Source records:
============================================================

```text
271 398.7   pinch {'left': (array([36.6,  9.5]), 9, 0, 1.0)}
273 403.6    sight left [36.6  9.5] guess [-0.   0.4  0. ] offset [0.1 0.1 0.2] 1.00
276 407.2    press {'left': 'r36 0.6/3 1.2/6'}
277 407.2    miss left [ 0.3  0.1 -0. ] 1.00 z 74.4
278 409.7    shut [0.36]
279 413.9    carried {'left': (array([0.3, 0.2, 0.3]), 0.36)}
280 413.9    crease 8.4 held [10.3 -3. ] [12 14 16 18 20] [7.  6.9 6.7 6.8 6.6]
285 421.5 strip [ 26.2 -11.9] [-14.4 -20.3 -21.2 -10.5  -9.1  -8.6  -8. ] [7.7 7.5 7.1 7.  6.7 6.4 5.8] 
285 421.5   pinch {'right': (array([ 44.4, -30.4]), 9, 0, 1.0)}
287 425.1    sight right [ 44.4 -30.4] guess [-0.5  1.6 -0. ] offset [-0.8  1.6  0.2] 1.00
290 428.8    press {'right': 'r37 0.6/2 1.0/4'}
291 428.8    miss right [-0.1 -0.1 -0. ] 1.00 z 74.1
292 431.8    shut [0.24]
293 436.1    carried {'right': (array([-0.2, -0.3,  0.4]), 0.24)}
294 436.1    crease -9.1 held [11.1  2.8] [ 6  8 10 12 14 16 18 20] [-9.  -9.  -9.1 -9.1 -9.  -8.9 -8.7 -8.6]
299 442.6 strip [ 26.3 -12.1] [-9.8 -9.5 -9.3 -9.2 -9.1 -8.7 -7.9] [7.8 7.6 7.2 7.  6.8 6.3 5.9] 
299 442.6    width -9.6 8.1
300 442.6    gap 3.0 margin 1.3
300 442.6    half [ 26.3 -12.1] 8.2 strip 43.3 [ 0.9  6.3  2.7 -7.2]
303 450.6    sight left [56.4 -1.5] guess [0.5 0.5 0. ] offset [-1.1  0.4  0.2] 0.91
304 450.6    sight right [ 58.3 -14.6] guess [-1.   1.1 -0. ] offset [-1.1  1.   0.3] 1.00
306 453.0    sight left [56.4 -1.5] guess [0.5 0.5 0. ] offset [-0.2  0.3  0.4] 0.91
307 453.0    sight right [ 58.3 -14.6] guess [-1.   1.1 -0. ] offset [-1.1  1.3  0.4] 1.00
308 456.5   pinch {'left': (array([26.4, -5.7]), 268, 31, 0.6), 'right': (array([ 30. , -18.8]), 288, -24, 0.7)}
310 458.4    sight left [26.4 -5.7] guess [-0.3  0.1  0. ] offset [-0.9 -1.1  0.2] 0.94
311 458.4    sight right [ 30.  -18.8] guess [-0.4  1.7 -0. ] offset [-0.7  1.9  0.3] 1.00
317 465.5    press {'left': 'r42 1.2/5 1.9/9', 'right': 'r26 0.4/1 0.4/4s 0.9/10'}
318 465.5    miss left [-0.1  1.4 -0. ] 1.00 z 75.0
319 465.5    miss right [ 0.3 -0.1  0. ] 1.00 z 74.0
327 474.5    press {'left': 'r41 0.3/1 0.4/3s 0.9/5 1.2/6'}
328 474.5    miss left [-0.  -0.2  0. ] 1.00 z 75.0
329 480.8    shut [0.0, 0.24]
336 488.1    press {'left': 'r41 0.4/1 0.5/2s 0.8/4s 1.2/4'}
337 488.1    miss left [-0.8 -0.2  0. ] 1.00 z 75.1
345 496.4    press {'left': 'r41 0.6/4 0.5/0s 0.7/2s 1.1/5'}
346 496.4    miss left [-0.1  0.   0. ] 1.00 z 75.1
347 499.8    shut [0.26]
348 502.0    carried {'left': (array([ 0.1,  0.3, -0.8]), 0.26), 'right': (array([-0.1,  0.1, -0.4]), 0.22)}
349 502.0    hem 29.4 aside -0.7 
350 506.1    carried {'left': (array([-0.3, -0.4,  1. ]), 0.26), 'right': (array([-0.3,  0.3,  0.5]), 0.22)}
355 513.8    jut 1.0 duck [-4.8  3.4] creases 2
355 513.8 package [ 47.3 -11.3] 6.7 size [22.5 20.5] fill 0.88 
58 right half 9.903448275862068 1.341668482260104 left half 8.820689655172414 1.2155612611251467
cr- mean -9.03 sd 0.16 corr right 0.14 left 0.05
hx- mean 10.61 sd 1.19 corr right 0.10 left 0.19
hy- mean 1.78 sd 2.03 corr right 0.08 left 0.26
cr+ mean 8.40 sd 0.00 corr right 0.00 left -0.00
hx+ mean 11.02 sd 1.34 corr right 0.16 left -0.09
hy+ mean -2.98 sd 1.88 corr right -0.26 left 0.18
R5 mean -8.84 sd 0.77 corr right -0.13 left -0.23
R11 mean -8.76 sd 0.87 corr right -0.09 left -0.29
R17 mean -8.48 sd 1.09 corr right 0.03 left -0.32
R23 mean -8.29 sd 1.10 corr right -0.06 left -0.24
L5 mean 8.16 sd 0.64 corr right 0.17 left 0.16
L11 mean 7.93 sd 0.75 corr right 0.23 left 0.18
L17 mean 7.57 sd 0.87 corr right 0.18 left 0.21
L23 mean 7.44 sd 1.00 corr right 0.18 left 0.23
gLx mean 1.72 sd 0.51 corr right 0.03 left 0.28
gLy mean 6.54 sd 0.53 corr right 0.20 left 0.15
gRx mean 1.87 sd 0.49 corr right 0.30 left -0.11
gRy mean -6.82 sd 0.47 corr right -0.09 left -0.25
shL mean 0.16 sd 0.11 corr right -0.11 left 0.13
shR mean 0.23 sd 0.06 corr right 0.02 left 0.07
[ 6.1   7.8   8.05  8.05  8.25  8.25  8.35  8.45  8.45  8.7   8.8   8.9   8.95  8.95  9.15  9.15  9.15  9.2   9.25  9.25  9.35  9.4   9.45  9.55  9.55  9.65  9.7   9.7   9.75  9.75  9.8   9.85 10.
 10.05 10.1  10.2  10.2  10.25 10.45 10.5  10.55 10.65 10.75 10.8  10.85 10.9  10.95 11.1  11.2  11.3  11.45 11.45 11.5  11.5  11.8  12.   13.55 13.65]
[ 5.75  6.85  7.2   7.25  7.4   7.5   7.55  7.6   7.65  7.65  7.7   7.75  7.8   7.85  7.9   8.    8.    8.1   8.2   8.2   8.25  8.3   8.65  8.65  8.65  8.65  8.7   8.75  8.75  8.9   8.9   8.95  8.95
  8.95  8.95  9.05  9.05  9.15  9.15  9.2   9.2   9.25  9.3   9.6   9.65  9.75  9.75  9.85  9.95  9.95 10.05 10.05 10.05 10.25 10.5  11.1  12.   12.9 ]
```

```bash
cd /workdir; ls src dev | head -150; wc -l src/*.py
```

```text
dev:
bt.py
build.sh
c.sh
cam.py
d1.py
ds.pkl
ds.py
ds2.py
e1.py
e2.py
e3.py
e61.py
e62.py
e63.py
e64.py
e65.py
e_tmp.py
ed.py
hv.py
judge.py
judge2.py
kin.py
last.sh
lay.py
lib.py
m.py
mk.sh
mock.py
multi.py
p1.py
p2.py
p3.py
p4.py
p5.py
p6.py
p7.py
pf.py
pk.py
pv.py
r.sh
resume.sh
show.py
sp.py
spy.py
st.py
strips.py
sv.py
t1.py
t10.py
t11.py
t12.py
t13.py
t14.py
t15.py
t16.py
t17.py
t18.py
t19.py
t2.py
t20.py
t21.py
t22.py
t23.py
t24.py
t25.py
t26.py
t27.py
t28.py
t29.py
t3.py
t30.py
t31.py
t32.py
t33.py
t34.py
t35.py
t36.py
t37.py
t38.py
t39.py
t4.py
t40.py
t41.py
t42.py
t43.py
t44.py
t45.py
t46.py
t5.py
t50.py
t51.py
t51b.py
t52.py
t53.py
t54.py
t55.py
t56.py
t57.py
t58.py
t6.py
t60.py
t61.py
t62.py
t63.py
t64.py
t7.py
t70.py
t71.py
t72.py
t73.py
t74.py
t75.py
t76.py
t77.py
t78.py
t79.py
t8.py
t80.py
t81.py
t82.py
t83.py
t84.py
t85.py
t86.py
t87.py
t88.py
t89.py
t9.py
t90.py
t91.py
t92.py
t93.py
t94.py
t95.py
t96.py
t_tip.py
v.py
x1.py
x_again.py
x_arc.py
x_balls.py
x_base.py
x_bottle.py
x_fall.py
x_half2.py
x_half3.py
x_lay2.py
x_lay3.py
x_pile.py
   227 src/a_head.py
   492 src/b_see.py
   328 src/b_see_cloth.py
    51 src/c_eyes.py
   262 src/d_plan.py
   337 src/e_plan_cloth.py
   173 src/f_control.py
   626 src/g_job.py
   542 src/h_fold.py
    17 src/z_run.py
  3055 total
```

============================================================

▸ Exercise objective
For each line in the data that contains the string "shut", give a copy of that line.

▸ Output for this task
278 409.7    shut [0.36]
292 431.8    shut [0.24]
329 480.8    shut [0.0, 0.24]
347 499.8    shut [0.26]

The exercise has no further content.